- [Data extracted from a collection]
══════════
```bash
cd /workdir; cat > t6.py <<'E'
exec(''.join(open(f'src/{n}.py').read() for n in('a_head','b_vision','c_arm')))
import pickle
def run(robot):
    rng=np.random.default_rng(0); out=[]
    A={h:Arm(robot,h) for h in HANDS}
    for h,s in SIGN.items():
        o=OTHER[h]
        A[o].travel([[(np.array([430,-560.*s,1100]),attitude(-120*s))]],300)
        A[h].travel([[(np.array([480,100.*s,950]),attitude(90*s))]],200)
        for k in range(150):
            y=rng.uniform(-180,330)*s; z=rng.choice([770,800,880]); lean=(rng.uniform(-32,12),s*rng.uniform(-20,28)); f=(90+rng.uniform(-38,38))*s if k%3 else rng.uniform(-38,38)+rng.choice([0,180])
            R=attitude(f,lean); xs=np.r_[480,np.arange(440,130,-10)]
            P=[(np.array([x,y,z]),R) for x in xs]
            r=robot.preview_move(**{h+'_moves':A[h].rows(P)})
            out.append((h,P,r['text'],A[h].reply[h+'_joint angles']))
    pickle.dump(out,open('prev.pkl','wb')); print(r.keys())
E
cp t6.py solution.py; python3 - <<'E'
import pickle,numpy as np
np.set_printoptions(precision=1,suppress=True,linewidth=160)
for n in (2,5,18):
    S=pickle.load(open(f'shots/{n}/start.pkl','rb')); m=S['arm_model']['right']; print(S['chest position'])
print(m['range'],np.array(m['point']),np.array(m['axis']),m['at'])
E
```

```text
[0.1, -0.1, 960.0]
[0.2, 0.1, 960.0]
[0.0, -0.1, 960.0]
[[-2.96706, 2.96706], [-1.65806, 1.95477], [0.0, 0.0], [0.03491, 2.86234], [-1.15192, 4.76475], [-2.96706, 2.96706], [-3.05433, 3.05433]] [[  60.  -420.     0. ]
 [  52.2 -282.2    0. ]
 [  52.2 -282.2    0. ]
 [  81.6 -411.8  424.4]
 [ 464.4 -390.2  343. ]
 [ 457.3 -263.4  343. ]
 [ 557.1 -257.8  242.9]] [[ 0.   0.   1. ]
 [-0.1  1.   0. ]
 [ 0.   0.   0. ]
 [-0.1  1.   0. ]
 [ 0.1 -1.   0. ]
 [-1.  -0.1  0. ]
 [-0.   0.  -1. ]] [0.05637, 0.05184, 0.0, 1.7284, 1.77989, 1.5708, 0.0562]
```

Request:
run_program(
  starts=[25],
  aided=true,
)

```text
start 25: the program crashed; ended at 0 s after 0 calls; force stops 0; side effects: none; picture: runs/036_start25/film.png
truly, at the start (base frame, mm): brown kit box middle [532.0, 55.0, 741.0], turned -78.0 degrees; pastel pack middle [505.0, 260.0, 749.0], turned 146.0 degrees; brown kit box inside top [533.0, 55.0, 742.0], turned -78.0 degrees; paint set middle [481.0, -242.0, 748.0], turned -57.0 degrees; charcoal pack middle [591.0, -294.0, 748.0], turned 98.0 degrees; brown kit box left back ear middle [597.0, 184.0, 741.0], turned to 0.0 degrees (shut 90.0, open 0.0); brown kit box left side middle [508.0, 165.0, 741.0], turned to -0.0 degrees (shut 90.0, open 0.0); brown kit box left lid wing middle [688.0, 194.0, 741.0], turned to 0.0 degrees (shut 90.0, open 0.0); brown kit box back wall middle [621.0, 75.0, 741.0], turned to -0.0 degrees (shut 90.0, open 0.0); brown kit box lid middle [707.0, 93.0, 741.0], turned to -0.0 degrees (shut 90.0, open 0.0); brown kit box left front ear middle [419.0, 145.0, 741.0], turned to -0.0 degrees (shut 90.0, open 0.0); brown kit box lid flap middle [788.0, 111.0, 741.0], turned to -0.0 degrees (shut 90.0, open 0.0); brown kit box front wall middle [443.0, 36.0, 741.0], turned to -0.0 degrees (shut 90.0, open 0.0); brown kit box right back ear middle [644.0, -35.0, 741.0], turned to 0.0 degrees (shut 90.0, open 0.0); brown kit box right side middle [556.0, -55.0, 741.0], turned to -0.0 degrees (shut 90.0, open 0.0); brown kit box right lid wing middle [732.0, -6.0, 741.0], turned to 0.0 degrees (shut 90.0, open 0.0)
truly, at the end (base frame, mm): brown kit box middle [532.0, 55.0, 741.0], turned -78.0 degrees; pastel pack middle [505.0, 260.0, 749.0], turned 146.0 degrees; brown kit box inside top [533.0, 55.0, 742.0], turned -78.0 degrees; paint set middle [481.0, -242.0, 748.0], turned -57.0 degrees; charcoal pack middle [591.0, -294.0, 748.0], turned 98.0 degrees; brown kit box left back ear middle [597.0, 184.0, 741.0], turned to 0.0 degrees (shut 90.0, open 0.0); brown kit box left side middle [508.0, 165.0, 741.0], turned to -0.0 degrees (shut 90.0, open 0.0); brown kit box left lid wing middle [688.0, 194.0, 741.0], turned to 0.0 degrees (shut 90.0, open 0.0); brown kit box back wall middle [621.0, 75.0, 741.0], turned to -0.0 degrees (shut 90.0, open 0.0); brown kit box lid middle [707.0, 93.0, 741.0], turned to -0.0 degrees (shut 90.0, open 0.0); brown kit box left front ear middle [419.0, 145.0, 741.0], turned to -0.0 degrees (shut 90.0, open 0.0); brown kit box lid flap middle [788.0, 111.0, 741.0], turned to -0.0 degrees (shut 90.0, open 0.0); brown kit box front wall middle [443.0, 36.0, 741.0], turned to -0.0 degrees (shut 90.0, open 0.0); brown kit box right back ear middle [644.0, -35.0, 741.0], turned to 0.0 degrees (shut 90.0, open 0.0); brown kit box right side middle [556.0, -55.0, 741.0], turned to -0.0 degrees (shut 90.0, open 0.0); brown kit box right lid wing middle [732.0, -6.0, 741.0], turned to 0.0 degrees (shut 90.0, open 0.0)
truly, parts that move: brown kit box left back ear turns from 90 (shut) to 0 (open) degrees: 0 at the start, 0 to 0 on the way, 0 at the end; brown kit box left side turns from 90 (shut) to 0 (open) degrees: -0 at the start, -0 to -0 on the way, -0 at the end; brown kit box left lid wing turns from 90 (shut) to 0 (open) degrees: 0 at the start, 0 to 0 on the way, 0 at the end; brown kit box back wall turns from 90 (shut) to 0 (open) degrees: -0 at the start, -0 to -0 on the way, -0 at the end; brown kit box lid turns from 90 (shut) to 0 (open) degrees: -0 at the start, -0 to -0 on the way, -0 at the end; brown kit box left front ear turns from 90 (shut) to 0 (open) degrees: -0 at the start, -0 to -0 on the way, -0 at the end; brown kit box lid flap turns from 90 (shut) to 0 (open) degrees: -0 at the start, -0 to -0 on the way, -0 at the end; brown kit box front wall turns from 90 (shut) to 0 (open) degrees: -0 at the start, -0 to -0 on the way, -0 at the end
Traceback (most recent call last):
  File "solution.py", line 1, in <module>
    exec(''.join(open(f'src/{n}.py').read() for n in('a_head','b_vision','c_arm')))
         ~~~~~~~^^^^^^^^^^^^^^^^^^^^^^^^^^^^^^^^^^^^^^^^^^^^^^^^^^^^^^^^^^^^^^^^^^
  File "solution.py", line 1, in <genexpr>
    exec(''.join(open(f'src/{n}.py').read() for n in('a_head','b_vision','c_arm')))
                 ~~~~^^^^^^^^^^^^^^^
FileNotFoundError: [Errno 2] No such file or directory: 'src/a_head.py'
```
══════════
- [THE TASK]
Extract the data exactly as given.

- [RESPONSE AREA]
```bash
cd /workdir; cat > t6.py <<'E'
exec(''.join(open(f'src/{n}.py').read() for n in('a_head','b_vision','c_arm')))
import pickle
def run(robot):
    rng=np.random.default_rng(0); out=[]
    A={h:Arm(robot,h) for h in HANDS}
    for h,s in SIGN.items():
        o=OTHER[h]
        A[o].travel([[(np.array([430,-560.*s,1100]),attitude(-120*s))]],300)
        A[h].travel([[(np.array([480,100.*s,950]),attitude(90*s))]],200)
        for k in range(150):
            y=rng.uniform(-180,330)*s; z=rng.choice([770,800,880]); lean=(rng.uniform(-32,12),s*rng.uniform(-20,28)); f=(90+rng.uniform(-38,38))*s if k%3 else rng.uniform(-38,38)+rng.choice([0,180])
            R=attitude(f,lean); xs=np.r_[480,np.arange(440,130,-10)]
            P=[(np.array([x,y,z]),R) for x in xs]
            r=robot.preview_move(**{h+'_moves':A[h].rows(P)})
            out.append((h,P,r['text'],A[h].reply[h+'_joint angles']))
    pickle.dump(out,open('prev.pkl','wb')); print(r.keys())
E
cp t6.py solution.py; python3 - <<'E'
import pickle,numpy as np
np.set_printoptions(precision=1,suppress=True,linewidth=160)
for n in (2,5,18):
    S=pickle.load(open(f'shots/{n}/start.pkl','rb')); m=S['arm_model']['right']; print(S['chest position'])
print(m['range'],np.array(m['point']),np.array(m['axis']),m['at'])
E
```

```text
[0.1, -0.1, 960.0]
[0.2, 0.1, 960.0]
[0.0, -0.1, 960.0]
[[-2.96706, 2.96706], [-1.65806, 1.95477], [0.0, 0.0], [0.03491, 2.86234], [-1.15192, 4.76475], [-2.96706, 2.96706], [-3.05433, 3.05433]] [[  60.  -420.     0. ]
 [  52.2 -282.2    0. ]
 [  52.2 -282.2    0. ]
 [  81.6 -411.8  424.4]
 [ 464.4 -390.2  343. ]
 [ 457.3 -263.4  343. ]
 [ 557.1 -257.8  242.9]] [[ 0.   0.   1. ]
 [-0.1  1.   0. ]
 [ 0.   0.   0. ]
 [-0.1  1.   0. ]
 [ 0.1 -1.   0. ]
 [-1.  -0.1  0. ]
 [-0.   0.  -1. ]] [0.05637, 0.05184, 0.0, 1.7284, 1.77989, 1.5708, 0.0562]
```

Request:
run_program(
  starts=[25],
  aided=true,
)

```text
start 25: the program crashed; ended at 0 s after 0 calls; force stops 0; side effects: none; picture: runs/036_start25/film.png
truly, at the start (base frame, mm): brown kit box middle [532.0, 55.0, 741.0], turned -78.0 degrees; pastel pack middle [505.0, 260.0, 749.0], turned 146.0 degrees; brown kit box inside top [533.0, 55.0, 742.0], turned -78.0 degrees; paint set middle [481.0, -242.0, 748.0], turned -57.0 degrees; charcoal pack middle [591.0, -294.0, 748.0], turned 98.0 degrees; brown kit box left back ear middle [597.0, 184.0, 741.0], turned to 0.0 degrees (shut 90.0, open 0.0); brown kit box left side middle [508.0, 165.0, 741.0], turned to -0.0 degrees (shut 90.0, open 0.0); brown kit box left lid wing middle [688.0, 194.0, 741.0], turned to 0.0 degrees (shut 90.0, open 0.0); brown kit box back wall middle [621.0, 75.0, 741.0], turned to -0.0 degrees (shut 90.0, open 0.0); brown kit box lid middle [707.0, 93.0, 741.0], turned to -0.0 degrees (shut 90.0, open 0.0); brown kit box left front ear middle [419.0, 145.0, 741.0], turned to -0.0 degrees (shut 90.0, open 0.0); brown kit box lid flap middle [788.0, 111.0, 741.0], turned to -0.0 degrees (shut 90.0, open 0.0); brown kit box front wall middle [443.0, 36.0, 741.0], turned to -0.0 degrees (shut 90.0, open 0.0); brown kit box right back ear middle [644.0, -35.0, 741.0], turned to 0.0 degrees (shut 90.0, open 0.0); brown kit box right side middle [556.0, -55.0, 741.0], turned to -0.0 degrees (shut 90.0, open 0.0); brown kit box right lid wing middle [732.0, -6.0, 741.0], turned to 0.0 degrees (shut 90.0, open 0.0)
truly, at the end (base frame, mm): brown kit box middle [532.0, 55.0, 741.0], turned -78.0 degrees; pastel pack middle [505.0, 260.0, 749.0], turned 146.0 degrees; brown kit box inside top [533.0, 55.0, 742.0], turned -78.0 degrees; paint set middle [481.0, -242.0, 748.0], turned -57.0 degrees; charcoal pack middle [591.0, -294.0, 748.0], turned 98.0 degrees; brown kit box left back ear middle [597.0, 184.0, 741.0], turned to 0.0 degrees (shut 90.0, open 0.0); brown kit box left side middle [508.0, 165.0, 741.0], turned to -0.0 degrees (shut 90.0, open 0.0); brown kit box left lid wing middle [688.0, 194.0, 741.0], turned to 0.0 degrees (shut 90.0, open 0.0); brown kit box back wall middle [621.0, 75.0, 741.0], turned to -0.0 degrees (shut 90.0, open 0.0); brown kit box lid middle [707.0, 93.0, 741.0], turned to -0.0 degrees (shut 90.0, open 0.0); brown kit box left front ear middle [419.0, 145.0, 741.0], turned to -0.0 degrees (shut 90.0, open 0.0); brown kit box lid flap middle [788.0, 111.0, 741.0], turned to -0.0 degrees (shut 90.0, open 0.0); brown kit box front wall middle [443.0, 36.0, 741.0], turned to -0.0 degrees (shut 90.0, open 0.0); brown kit box right back ear middle [644.0, -35.0, 741.0], turned to 0.0 degrees (shut 90.0, open 0.0); brown kit box right side middle [556.0, -55.0, 741.0], turned to -0.0 degrees (shut 90.0, open 0.0); brown kit box right lid wing middle [732.0, -6.0, 741.0], turned to 0.0 degrees (shut 90.0, open 0.0)
truly, parts that move: brown kit box left back ear turns from 90 (shut) to 0 (open) degrees: 0 at the start, 0 to 0 on the way, 0 at the end; brown kit box left side turns from 90 (shut) to 0 (open) degrees: -0 at the start, -0 to -0 on the way, -0 at the end; brown kit box left lid wing turns from 90 (shut) to 0 (open) degrees: 0 at the start, 0 to 0 on the way, 0 at the end; brown kit box back wall turns from 90 (shut) to 0 (open) degrees: -0 at the start, -0 to -0 on the way, -0 at the end; brown kit box lid turns from 90 (shut) to 0 (open) degrees: -0 at the start, -0 to -0 on the way, -0 at the end; brown kit box left front ear turns from 90 (shut) to 0 (open) degrees: -0 at the start, -0 to -0 on the way, -0 at the end; brown kit box lid flap turns from 90 (shut) to 0 (open) degrees: -0 at the start, -0 to -0 on the way, -0 at the end; brown kit box front wall turns from 90 (shut) to 0 (open) degrees: -0 at the start, -0 to -0 on the way, -0 at the end
Traceback (most recent call last):
  File "solution.py", line 1, in <module>
    exec(''.join(open(f'src/{n}.py').read() for n in('a_head','b_vision','c_arm')))
         ~~~~~~~^^^^^^^^^^^^^^^^^^^^^^^^^^^^^^^^^^^^^^^^^^^^^^^^^^^^^^^^^^^^^^^^^^
  File "solution.py", line 1, in <genexpr>
    exec(''.join(open(f'src/{n}.py').read() for n in('a_head','b_vision','c_arm')))
                 ~~~~^^^^^^^^^^^^^^^
FileNotFoundError: [Errno 2] No such file or directory: 'src/a_head.py'
```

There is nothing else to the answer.